Die beiden Kreter wurden in der Zwischenzeit festgenommen und dem Haftrichter vorgeführt. Sie hatten sich nach Tagen des Versteckens selbst gestellt. Der Fahrer des Pickups wurde in Untersuchungshaft genommen. Sein Beifahrer ist vorerst wieder auf freiem Fuß.
Rassismus in Griechenland
Rassismus gegen Touristen ist in Griechenland bislang kaum als Problem bekannt. Weitaus stärker verbreitet – bis in höchste Regierungskreise – sind hingegen verschwörungstheoretische Narrative vom „großen Bevölkerungsaustausch“. Dabei sticht besonders der Vizevorsitzende der konservativen Regierungspartei Nea Dimokratia, Adonis Georgiadis, hervor.
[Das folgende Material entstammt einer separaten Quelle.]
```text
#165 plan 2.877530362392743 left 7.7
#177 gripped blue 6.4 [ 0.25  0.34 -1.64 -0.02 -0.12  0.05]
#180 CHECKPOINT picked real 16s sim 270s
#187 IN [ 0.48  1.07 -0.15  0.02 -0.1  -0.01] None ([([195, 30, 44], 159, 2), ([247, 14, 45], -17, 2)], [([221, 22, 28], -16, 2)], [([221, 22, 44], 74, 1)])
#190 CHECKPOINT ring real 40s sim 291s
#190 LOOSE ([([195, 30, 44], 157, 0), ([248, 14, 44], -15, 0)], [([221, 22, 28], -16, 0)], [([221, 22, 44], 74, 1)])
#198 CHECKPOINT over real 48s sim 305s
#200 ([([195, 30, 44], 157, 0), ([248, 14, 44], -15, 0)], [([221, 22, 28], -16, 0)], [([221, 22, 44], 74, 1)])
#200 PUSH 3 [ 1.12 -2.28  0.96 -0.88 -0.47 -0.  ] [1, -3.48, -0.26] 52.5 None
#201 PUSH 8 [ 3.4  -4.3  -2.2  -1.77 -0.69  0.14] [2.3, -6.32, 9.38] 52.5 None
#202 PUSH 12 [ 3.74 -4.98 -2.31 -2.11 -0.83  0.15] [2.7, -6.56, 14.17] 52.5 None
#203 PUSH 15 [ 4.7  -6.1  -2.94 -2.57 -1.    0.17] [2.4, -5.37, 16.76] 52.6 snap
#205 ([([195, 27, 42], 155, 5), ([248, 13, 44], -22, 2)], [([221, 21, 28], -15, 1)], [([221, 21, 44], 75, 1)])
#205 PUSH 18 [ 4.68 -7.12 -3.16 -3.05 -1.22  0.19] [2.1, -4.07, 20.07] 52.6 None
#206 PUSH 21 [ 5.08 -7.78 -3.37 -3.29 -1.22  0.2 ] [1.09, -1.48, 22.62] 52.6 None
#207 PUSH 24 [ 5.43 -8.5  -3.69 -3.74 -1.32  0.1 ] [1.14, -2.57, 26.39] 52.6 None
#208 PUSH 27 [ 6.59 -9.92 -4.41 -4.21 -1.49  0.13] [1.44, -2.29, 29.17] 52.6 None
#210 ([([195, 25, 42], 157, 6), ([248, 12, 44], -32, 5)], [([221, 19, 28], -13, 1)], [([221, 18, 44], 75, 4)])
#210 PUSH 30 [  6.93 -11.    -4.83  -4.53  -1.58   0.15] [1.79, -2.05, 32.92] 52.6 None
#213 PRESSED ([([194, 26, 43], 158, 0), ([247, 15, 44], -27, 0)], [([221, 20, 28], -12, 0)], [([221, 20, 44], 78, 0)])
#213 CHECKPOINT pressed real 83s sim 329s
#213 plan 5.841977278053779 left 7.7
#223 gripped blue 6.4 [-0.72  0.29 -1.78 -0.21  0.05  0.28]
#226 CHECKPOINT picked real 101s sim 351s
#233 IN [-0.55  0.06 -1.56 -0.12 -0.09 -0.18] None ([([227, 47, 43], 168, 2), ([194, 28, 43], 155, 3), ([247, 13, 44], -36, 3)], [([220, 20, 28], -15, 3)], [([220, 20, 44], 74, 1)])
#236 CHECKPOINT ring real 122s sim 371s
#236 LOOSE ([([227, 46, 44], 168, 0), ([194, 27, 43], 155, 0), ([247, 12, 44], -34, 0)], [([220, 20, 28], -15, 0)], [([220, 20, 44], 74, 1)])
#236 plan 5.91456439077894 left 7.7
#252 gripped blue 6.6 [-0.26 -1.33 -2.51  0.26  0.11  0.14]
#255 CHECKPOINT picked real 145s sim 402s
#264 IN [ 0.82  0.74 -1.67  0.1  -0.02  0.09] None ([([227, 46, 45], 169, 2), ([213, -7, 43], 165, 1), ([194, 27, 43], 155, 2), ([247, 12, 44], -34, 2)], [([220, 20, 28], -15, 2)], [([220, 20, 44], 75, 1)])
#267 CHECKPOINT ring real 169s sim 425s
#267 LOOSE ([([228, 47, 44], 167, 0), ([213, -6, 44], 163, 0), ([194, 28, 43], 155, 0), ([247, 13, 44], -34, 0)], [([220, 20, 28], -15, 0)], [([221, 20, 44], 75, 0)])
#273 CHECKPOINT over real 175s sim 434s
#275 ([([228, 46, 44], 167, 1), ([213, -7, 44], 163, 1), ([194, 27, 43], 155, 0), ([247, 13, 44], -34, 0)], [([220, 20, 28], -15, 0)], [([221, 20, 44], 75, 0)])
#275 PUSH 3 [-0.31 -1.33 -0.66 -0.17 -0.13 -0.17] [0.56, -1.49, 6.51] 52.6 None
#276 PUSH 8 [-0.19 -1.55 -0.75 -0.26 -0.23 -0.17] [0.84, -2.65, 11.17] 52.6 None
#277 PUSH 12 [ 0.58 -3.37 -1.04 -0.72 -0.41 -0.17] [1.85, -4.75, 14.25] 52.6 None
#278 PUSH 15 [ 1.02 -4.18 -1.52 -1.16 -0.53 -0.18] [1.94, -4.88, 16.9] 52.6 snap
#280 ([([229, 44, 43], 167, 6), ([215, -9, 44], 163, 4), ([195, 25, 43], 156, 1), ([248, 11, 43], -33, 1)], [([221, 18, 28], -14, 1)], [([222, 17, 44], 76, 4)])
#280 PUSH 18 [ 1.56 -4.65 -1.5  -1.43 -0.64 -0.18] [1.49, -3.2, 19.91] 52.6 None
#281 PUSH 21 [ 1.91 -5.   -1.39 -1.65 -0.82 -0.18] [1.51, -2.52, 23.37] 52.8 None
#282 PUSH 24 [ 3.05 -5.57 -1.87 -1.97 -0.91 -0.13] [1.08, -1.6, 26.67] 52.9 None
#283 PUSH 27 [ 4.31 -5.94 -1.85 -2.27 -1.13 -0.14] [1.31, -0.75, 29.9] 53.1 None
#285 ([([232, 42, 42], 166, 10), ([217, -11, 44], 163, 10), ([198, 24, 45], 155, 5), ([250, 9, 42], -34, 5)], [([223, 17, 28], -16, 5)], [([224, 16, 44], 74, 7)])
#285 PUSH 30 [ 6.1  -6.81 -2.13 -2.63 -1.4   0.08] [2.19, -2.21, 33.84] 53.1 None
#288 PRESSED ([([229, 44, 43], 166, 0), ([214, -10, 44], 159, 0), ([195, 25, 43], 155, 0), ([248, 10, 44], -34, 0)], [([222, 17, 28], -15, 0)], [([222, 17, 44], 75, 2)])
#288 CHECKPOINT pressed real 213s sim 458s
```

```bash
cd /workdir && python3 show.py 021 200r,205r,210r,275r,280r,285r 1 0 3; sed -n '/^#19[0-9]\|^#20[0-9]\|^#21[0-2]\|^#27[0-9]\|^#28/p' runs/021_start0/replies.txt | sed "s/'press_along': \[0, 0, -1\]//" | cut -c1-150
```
Als Minister ist er für die Wirtschaft des Landes zuständig. Als Dauergast politischer Talkshows referiert er hingegen gern darüber, dass Griechenlands Bevölkerung von Flüchtlingen und Migranten sowie einem organisierten Plan zur "Umformung der Bevölkerung" bedroht sei.
Jüngstes Beispiel für rassistisch motivierte Einlassungen ist Premier Kyriakos Mitsotakis selbst. Bei der Parlamentsaussprache zum aktuellen Abhörskandal warf er der Opposition vor, sie missbrauche das Schicksal eines auf der Insel Evros verstorbenen syrischen Flüchtlingskindes und habe ihm "sogar den Namen der Jungfrau Maria gegeben. Eine Schande!".
Dem Redenschreiber des Premiers war offensichtlich nicht bekannt, dass Maryam, das arabische Pendant zum Namen Maria, mehrfach im Koran erwähnt wird. Auch in einem aktuellen Beitrag des Spiegel wird der Name des syrischen Kindes mit Maria angegeben.